How is AI changing customer experience in 2026?
AI is changing customer experience on both sides of the customer relationship. Brands are using AI to power predictive segmentation, real-time personalization, and cross-departmental orchestration. Customers are using AI to compare options, evaluate brand recommendations, and make purchase decisions on their own. The brands winning in 2026 are using AI everywhere customers can’t see it, while letting the customer experience the result.
What’s holding organizations back from improving customer experience?
Customer experience hasn’t improved measurably in thirty years because the discipline has been organized around departments. Marketing runs campaigns. Service handles complaints. Sales closes deals. From the customer’s seat, those boundaries are invisible. Until brands organize engagement as a company-wide discipline with unified data and aligned teams, investment tends to reinforce the existing structure without closing the gap.

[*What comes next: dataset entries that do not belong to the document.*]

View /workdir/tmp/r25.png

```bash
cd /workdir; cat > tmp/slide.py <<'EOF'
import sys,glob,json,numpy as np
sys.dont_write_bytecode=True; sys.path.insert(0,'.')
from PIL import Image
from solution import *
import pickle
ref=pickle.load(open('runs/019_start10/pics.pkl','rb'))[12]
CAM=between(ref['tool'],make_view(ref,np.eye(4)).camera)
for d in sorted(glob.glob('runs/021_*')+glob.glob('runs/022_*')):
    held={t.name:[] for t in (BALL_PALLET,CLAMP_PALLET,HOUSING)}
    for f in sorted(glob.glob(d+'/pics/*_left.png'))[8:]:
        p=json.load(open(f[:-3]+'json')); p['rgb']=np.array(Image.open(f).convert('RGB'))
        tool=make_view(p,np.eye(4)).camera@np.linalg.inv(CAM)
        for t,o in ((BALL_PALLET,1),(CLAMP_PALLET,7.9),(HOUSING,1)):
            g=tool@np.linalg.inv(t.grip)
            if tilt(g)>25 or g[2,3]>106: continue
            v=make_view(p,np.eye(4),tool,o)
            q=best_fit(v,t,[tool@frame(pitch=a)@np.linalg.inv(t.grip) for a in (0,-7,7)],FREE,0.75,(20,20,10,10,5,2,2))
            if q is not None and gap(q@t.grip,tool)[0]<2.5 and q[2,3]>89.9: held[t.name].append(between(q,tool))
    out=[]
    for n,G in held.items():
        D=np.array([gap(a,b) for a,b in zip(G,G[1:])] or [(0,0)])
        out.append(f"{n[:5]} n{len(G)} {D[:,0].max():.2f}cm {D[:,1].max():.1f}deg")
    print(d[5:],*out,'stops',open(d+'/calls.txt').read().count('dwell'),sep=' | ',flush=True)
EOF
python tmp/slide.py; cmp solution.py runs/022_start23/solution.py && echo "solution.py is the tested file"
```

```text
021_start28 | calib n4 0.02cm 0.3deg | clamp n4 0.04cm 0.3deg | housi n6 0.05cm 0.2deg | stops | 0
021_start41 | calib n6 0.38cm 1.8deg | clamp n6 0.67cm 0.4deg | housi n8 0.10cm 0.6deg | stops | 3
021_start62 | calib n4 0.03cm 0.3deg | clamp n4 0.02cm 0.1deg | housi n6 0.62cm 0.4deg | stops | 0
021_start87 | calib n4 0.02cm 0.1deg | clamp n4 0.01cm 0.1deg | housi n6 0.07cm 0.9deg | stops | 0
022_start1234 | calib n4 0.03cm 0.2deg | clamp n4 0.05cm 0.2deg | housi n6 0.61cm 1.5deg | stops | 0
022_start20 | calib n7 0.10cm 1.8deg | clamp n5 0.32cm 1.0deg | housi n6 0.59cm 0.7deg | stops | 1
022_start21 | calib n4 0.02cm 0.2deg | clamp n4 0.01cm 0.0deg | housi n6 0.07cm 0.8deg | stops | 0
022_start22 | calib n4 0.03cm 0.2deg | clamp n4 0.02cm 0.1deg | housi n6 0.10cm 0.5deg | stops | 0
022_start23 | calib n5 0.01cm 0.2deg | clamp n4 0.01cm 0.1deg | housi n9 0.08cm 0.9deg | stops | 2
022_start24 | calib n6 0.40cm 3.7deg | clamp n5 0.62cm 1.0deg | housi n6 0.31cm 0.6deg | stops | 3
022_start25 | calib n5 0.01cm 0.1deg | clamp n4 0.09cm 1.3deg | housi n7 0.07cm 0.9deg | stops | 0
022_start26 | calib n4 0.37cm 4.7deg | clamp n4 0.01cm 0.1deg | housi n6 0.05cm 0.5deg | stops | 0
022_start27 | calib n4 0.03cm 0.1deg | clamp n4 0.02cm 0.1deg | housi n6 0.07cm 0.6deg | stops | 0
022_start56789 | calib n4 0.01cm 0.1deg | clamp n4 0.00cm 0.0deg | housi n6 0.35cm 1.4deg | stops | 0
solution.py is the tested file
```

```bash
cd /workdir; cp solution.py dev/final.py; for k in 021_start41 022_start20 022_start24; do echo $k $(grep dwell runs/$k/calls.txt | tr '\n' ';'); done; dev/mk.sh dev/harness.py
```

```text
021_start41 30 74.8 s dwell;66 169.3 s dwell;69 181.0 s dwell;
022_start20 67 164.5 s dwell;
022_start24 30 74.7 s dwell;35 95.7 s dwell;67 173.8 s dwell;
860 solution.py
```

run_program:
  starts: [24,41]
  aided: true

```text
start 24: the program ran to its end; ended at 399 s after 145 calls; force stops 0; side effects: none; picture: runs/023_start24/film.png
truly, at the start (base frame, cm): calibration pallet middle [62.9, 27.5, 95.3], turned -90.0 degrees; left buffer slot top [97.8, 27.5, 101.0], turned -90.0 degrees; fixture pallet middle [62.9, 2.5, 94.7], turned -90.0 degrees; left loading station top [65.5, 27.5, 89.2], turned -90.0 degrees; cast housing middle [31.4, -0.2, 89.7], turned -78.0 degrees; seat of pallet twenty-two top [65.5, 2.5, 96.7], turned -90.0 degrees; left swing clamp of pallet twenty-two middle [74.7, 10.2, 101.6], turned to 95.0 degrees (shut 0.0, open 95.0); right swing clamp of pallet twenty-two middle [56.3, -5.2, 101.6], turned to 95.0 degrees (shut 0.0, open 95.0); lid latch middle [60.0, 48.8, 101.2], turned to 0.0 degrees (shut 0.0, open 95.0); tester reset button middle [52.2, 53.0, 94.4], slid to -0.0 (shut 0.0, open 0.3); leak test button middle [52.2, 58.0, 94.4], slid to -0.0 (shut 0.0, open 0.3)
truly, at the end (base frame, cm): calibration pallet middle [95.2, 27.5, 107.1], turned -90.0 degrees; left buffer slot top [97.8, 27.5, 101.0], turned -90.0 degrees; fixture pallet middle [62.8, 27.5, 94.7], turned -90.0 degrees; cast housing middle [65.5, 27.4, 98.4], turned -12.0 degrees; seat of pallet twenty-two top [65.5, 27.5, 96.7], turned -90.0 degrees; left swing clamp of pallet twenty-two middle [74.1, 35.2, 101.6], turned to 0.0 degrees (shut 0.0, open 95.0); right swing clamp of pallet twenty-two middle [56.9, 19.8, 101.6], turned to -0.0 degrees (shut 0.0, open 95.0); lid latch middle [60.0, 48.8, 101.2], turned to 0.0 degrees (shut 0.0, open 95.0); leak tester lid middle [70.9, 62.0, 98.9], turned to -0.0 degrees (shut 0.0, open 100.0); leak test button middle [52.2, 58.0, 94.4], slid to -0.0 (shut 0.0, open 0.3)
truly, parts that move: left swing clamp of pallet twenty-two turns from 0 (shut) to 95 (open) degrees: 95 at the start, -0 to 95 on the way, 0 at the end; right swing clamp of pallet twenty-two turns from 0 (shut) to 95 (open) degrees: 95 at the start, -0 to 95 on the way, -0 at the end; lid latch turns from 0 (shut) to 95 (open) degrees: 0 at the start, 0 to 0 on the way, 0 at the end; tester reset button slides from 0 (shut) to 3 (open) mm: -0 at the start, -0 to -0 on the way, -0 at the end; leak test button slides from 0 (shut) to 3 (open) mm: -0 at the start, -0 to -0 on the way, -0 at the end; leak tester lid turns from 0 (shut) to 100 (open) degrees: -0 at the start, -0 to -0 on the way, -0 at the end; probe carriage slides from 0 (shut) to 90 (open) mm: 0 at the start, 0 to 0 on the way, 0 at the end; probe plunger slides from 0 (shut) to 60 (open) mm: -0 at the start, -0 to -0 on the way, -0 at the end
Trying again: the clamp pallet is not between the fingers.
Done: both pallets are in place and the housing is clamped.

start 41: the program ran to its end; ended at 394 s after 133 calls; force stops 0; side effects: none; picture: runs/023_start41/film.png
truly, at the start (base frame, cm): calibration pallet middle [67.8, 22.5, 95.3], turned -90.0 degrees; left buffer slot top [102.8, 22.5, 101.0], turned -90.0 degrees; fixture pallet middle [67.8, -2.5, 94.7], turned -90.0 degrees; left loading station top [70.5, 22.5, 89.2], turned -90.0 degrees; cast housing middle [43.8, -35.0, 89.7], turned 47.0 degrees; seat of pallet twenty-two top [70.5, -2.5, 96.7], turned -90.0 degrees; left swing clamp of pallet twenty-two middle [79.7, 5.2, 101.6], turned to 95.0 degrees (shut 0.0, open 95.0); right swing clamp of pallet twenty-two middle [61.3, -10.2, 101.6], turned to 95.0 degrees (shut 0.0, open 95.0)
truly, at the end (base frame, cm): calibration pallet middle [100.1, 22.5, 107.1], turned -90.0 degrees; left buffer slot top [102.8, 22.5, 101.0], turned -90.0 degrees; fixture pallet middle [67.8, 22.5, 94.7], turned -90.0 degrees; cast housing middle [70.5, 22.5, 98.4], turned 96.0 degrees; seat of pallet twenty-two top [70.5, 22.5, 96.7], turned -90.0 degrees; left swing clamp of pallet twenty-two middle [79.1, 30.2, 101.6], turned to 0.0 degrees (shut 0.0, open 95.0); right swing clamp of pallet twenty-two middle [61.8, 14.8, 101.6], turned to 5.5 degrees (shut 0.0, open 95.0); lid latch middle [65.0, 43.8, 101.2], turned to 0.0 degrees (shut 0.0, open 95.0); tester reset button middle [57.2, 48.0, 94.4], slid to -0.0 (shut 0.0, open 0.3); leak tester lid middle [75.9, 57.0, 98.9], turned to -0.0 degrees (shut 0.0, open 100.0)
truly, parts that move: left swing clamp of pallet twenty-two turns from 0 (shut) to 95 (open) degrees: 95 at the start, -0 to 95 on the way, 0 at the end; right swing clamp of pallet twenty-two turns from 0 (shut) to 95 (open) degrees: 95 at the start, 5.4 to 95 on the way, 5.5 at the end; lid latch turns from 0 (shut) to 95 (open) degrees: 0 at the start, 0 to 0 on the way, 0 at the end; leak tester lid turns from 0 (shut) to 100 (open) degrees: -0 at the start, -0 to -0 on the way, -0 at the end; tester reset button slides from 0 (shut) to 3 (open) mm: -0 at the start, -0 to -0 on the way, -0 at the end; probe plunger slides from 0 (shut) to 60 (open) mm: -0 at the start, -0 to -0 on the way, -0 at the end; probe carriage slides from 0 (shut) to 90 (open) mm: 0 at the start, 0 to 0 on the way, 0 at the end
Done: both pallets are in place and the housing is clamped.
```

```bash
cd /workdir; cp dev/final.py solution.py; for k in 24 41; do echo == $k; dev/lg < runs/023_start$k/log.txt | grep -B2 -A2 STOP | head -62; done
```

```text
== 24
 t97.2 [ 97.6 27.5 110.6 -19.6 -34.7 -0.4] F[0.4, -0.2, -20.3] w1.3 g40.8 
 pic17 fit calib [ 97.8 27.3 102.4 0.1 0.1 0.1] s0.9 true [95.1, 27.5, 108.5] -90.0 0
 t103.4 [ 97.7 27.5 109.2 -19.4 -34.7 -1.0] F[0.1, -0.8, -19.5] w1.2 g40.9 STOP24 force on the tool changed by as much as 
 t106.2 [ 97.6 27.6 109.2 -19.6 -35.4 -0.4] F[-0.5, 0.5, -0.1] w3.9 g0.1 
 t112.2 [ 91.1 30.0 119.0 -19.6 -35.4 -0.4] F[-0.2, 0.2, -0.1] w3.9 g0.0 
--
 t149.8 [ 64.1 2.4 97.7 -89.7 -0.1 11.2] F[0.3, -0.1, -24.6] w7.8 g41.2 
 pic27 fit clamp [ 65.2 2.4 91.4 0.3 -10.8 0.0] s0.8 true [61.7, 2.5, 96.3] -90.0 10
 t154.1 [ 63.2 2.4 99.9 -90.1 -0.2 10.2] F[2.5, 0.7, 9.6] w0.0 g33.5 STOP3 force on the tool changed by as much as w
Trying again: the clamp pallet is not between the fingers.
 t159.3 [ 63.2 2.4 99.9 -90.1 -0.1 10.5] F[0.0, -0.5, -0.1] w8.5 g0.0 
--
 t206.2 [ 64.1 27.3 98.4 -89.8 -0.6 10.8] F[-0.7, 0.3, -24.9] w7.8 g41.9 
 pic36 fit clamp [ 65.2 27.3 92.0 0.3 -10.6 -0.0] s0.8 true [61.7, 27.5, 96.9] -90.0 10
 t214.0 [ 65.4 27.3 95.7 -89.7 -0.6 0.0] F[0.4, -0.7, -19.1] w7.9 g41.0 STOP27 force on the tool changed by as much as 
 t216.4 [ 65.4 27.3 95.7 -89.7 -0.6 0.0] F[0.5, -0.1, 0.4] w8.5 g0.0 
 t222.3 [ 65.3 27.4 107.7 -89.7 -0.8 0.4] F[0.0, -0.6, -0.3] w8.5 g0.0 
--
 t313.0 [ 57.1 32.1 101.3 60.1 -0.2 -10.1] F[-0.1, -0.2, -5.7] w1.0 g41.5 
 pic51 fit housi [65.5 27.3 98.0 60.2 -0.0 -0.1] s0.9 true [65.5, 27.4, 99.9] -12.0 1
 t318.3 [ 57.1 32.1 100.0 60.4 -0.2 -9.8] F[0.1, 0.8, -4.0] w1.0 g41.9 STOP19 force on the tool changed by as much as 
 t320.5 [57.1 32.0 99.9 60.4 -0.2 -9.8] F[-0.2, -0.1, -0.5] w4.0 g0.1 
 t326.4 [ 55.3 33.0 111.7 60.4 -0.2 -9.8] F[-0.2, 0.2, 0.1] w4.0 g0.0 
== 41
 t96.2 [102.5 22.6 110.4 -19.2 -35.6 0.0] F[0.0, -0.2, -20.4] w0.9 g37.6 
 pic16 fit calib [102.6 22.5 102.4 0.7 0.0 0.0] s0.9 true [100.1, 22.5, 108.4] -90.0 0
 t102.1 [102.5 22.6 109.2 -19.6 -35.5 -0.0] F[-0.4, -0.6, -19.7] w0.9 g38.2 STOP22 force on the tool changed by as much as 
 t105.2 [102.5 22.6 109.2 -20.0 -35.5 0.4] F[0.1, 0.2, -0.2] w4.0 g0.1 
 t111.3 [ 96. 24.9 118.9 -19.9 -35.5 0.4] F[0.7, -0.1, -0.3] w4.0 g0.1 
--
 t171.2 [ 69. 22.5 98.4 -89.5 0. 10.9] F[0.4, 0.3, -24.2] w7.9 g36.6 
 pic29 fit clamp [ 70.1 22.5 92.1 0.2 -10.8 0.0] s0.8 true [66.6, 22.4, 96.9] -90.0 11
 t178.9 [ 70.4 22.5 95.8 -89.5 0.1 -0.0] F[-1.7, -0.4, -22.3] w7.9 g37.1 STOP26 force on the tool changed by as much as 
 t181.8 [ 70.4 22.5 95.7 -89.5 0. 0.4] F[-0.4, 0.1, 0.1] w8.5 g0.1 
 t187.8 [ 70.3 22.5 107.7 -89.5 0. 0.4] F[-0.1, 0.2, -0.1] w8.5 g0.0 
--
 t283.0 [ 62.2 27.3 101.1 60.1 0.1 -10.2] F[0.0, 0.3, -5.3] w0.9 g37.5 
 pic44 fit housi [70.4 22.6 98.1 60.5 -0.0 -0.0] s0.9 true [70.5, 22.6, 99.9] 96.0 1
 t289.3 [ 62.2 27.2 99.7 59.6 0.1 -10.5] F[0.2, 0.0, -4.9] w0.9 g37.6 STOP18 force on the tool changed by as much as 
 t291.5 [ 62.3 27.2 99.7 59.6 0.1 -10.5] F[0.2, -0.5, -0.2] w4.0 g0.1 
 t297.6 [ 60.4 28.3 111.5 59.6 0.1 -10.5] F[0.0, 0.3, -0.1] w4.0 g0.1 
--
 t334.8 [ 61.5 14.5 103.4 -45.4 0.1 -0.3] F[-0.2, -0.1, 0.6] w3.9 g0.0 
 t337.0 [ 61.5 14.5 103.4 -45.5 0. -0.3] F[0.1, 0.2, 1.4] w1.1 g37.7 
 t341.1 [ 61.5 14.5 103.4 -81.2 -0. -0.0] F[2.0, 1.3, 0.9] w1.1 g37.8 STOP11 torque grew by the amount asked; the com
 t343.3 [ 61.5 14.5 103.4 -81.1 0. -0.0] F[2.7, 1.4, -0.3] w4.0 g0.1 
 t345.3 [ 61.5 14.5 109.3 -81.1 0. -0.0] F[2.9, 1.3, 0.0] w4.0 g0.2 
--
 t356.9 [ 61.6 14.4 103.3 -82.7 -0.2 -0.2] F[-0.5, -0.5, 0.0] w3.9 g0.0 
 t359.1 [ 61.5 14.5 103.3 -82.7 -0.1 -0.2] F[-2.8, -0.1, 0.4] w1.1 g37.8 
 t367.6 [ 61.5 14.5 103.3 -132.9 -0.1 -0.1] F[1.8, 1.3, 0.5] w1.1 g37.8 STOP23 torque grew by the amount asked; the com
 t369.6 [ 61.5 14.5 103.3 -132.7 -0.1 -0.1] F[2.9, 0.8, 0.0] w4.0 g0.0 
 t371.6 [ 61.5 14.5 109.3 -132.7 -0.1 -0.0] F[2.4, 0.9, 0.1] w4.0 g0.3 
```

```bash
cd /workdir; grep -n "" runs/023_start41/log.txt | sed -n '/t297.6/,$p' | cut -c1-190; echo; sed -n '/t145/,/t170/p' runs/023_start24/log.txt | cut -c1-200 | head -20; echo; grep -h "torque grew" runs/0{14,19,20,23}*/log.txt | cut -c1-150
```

What does “back-end AI” mean in customer experience?
Back-end AI refers to AI applications that customers don’t see directly. These include predictive segmentation, real-time personalization, churn signals, inventory readiness, and cross-departmental orchestration. Mark Ritson’s argument is that this is where AI delivers the most engagement value. Front-end AI (chatbots, AI-labeled ads, “AI-powered” badges) often reduces customer trust.